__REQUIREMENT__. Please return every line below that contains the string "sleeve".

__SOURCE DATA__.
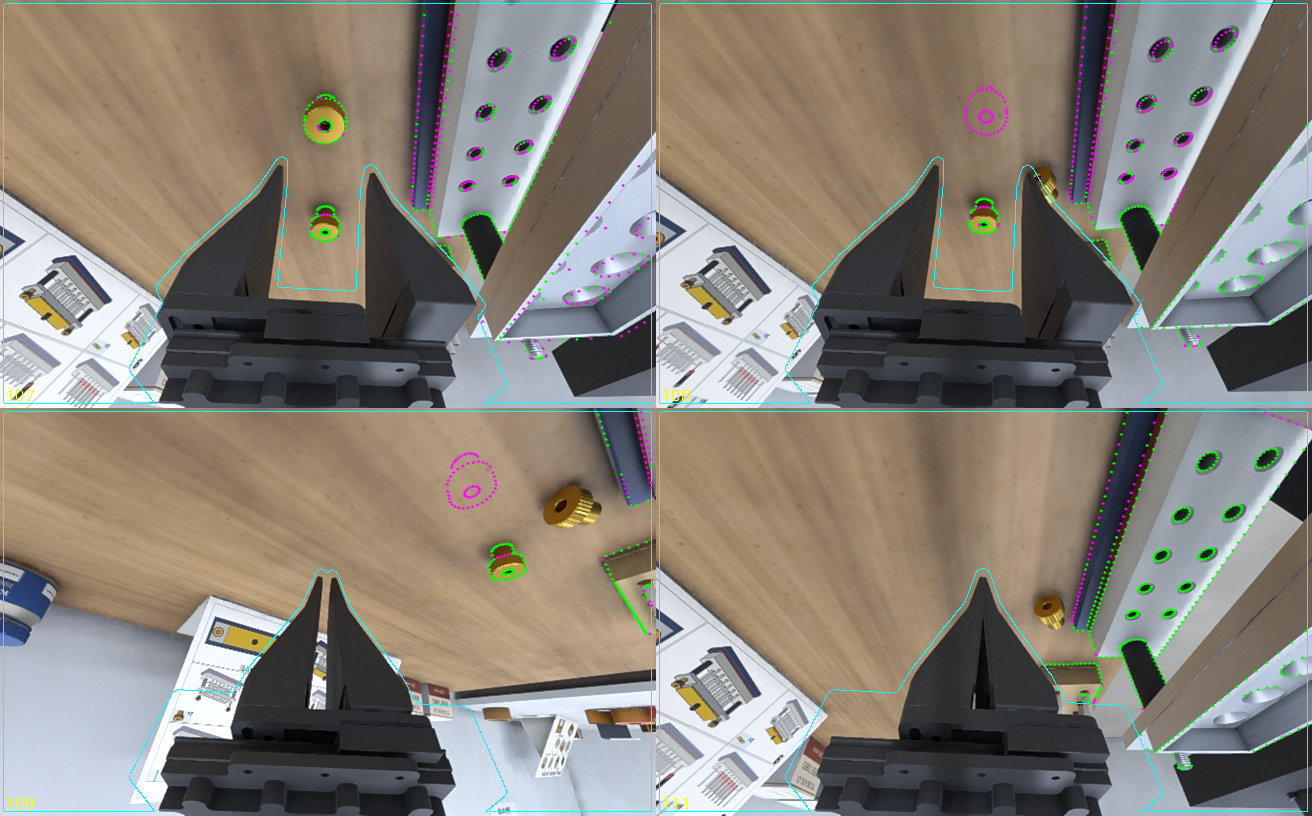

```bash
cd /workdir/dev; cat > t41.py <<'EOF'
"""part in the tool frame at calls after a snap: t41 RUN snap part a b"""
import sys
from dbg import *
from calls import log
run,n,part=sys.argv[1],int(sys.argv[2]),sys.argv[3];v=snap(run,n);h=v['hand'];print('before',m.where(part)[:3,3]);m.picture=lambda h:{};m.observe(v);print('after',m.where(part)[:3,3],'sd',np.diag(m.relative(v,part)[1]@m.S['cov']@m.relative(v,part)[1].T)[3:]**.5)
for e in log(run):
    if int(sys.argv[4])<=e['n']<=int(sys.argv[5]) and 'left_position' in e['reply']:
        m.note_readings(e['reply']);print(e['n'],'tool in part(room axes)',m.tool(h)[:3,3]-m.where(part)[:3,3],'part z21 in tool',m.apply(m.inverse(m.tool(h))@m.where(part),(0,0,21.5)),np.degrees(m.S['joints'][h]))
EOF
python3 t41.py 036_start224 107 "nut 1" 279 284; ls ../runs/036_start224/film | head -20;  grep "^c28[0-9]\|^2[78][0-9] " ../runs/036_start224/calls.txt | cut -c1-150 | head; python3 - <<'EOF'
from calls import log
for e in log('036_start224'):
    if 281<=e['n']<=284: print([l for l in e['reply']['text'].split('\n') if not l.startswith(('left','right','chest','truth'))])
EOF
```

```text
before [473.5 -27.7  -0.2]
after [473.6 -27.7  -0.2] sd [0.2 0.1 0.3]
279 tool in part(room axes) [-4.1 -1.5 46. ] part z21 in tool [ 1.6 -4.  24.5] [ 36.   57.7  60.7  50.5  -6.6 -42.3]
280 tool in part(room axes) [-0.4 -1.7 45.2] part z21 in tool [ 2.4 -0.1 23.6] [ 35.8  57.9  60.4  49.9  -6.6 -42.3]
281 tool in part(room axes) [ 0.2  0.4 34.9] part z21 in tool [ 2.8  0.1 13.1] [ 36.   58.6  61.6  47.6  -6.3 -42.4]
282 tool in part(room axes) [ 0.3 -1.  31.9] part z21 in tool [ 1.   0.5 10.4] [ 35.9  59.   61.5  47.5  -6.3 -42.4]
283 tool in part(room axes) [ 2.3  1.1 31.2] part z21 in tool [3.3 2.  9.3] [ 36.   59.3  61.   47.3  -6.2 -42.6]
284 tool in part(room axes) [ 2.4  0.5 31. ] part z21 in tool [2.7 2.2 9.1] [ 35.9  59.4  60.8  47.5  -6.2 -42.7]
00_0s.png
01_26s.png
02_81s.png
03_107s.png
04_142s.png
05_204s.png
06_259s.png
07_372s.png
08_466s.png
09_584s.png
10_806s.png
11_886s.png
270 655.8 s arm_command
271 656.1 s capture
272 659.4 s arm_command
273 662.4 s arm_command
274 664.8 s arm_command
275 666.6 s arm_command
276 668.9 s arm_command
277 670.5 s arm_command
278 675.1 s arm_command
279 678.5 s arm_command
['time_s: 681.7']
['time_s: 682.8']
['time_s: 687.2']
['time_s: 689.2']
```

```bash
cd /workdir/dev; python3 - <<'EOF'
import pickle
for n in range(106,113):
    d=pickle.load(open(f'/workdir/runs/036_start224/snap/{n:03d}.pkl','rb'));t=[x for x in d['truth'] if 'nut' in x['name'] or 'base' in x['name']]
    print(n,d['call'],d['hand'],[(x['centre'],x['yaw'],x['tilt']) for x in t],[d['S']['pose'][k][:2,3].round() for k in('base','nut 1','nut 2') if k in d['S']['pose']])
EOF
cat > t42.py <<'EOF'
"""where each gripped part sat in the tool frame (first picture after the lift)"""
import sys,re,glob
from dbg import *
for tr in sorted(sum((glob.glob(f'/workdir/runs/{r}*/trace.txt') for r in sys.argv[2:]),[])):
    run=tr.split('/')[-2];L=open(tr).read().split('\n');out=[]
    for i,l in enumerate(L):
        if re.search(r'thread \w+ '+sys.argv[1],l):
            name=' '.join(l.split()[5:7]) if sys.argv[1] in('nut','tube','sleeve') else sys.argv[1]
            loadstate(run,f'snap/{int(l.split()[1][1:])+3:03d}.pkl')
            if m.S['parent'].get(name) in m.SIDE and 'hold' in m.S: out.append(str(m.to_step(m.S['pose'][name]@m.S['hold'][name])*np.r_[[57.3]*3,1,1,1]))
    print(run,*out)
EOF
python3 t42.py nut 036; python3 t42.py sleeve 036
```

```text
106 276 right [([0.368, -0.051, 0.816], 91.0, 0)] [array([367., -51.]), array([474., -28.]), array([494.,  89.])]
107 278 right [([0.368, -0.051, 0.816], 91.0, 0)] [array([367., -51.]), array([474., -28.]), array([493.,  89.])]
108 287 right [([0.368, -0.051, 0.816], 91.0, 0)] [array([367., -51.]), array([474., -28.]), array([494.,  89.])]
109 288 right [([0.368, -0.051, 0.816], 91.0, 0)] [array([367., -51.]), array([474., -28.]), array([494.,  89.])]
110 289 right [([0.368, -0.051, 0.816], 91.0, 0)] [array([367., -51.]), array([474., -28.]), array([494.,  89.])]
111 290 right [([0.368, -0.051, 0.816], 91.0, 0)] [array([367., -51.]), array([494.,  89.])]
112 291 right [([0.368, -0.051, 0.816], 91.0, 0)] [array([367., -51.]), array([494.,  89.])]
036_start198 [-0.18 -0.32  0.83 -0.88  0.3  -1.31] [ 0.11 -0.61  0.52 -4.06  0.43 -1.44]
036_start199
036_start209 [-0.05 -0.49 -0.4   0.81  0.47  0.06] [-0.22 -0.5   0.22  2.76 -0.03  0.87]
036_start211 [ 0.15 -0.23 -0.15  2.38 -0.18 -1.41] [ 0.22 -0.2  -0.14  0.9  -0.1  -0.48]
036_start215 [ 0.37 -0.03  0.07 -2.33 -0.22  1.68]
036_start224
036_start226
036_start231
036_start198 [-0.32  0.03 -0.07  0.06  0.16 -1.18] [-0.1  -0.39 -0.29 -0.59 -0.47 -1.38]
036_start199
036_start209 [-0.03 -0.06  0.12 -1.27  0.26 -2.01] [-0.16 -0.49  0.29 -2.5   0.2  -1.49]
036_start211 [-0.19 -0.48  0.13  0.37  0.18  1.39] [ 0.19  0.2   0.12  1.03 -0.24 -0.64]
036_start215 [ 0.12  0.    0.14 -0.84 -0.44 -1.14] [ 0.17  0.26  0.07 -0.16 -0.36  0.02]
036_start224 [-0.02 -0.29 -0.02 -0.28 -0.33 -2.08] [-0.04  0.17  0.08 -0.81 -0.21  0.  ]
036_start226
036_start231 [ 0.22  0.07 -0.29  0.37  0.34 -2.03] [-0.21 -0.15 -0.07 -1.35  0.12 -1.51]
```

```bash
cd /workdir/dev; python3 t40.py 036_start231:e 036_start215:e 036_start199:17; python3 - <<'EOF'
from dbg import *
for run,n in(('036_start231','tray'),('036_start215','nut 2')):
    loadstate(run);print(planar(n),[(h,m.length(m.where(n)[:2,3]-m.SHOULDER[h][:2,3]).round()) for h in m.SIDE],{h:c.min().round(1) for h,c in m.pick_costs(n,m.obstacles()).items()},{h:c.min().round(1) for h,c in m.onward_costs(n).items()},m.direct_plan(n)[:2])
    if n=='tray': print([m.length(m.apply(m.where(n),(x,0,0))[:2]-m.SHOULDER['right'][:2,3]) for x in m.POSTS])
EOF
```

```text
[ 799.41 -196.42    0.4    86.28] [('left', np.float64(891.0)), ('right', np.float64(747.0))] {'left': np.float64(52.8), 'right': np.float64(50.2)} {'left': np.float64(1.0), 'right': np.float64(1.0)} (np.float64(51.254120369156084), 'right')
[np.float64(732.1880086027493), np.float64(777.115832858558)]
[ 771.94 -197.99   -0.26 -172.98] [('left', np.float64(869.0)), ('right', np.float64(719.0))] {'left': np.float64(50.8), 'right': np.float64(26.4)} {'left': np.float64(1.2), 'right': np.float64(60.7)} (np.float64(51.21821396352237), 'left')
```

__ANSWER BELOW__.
            name=' '.join(l.split()[5:7]) if sys.argv[1] in('nut','tube','sleeve') else sys.argv[1]
python3 t42.py nut 036; python3 t42.py sleeve 036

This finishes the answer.